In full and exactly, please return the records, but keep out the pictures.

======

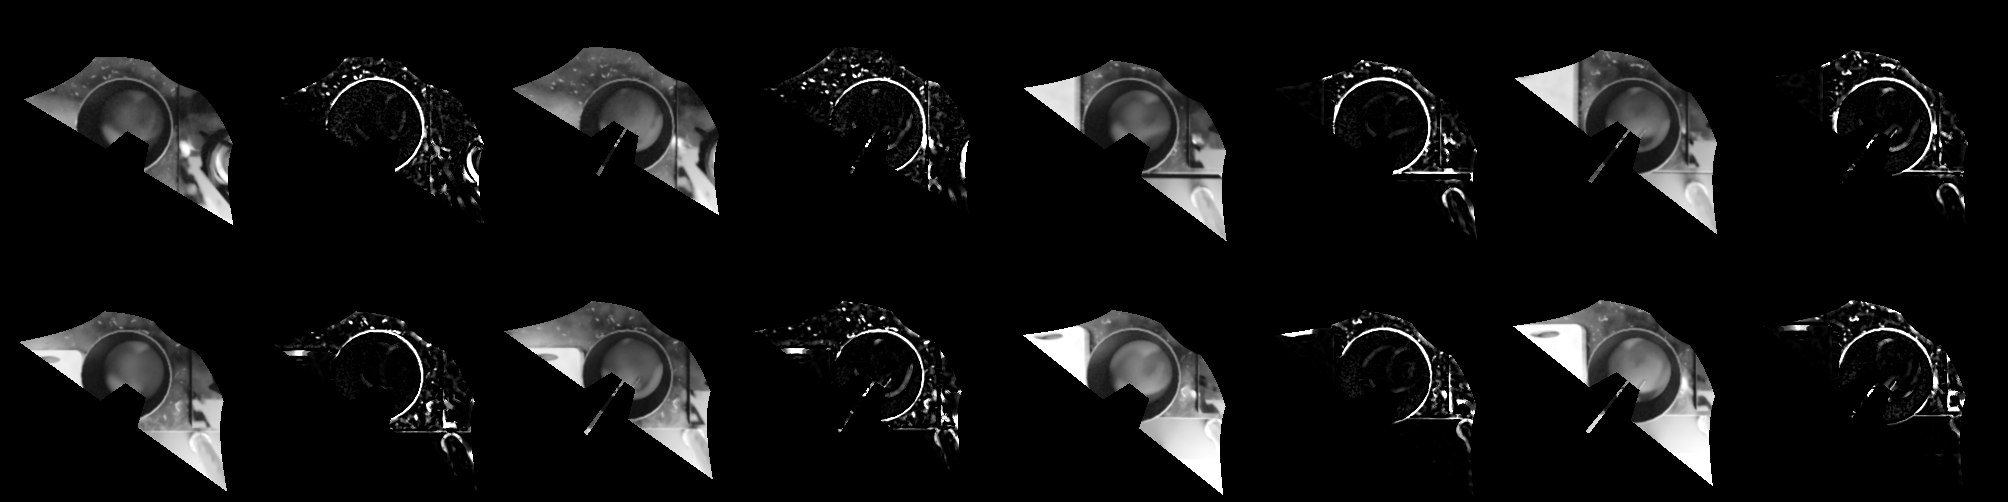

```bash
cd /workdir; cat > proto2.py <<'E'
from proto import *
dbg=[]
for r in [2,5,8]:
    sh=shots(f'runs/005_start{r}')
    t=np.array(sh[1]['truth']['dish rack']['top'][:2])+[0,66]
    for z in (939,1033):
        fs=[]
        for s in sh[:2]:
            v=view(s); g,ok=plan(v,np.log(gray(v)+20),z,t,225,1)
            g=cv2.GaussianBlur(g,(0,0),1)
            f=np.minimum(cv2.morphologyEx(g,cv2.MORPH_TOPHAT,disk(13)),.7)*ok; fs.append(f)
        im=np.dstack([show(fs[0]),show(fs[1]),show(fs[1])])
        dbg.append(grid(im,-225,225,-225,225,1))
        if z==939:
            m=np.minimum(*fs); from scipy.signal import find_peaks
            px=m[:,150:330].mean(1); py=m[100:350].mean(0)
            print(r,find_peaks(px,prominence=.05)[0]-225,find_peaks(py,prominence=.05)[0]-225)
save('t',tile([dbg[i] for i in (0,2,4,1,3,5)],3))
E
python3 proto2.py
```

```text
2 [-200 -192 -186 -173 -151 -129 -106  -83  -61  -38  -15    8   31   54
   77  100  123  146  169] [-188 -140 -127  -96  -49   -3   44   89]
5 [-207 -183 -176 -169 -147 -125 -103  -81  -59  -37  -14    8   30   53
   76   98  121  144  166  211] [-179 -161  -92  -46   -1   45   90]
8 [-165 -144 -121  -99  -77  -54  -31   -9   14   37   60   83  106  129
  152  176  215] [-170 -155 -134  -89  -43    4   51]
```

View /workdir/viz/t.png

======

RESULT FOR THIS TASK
```bash
cd /workdir; cat > proto2.py <<'E'
from proto import *
dbg=[]
for r in [2,5,8]:
    sh=shots(f'runs/005_start{r}')
    t=np.array(sh[1]['truth']['dish rack']['top'][:2])+[0,66]
    for z in (939,1033):
        fs=[]
        for s in sh[:2]:
            v=view(s); g,ok=plan(v,np.log(gray(v)+20),z,t,225,1)
            g=cv2.GaussianBlur(g,(0,0),1)
            f=np.minimum(cv2.morphologyEx(g,cv2.MORPH_TOPHAT,disk(13)),.7)*ok; fs.append(f)
        im=np.dstack([show(fs[0]),show(fs[1]),show(fs[1])])
        dbg.append(grid(im,-225,225,-225,225,1))
        if z==939:
            m=np.minimum(*fs); from scipy.signal import find_peaks
            px=m[:,150:330].mean(1); py=m[100:350].mean(0)
            print(r,find_peaks(px,prominence=.05)[0]-225,find_peaks(py,prominence=.05)[0]-225)
save('t',tile([dbg[i] for i in (0,2,4,1,3,5)],3))
E
python3 proto2.py
```

```text
2 [-200 -192 -186 -173 -151 -129 -106  -83  -61  -38  -15    8   31   54
   77  100  123  146  169] [-188 -140 -127  -96  -49   -3   44   89]
5 [-207 -183 -176 -169 -147 -125 -103  -81  -59  -37  -14    8   30   53
   76   98  121  144  166  211] [-179 -161  -92  -46   -1   45   90]
8 [-165 -144 -121  -99  -77  -54  -31   -9   14   37   60   83  106  129
  152  176  215] [-170 -155 -134  -89  -43    4   51]
```

View /workdir/viz/t.png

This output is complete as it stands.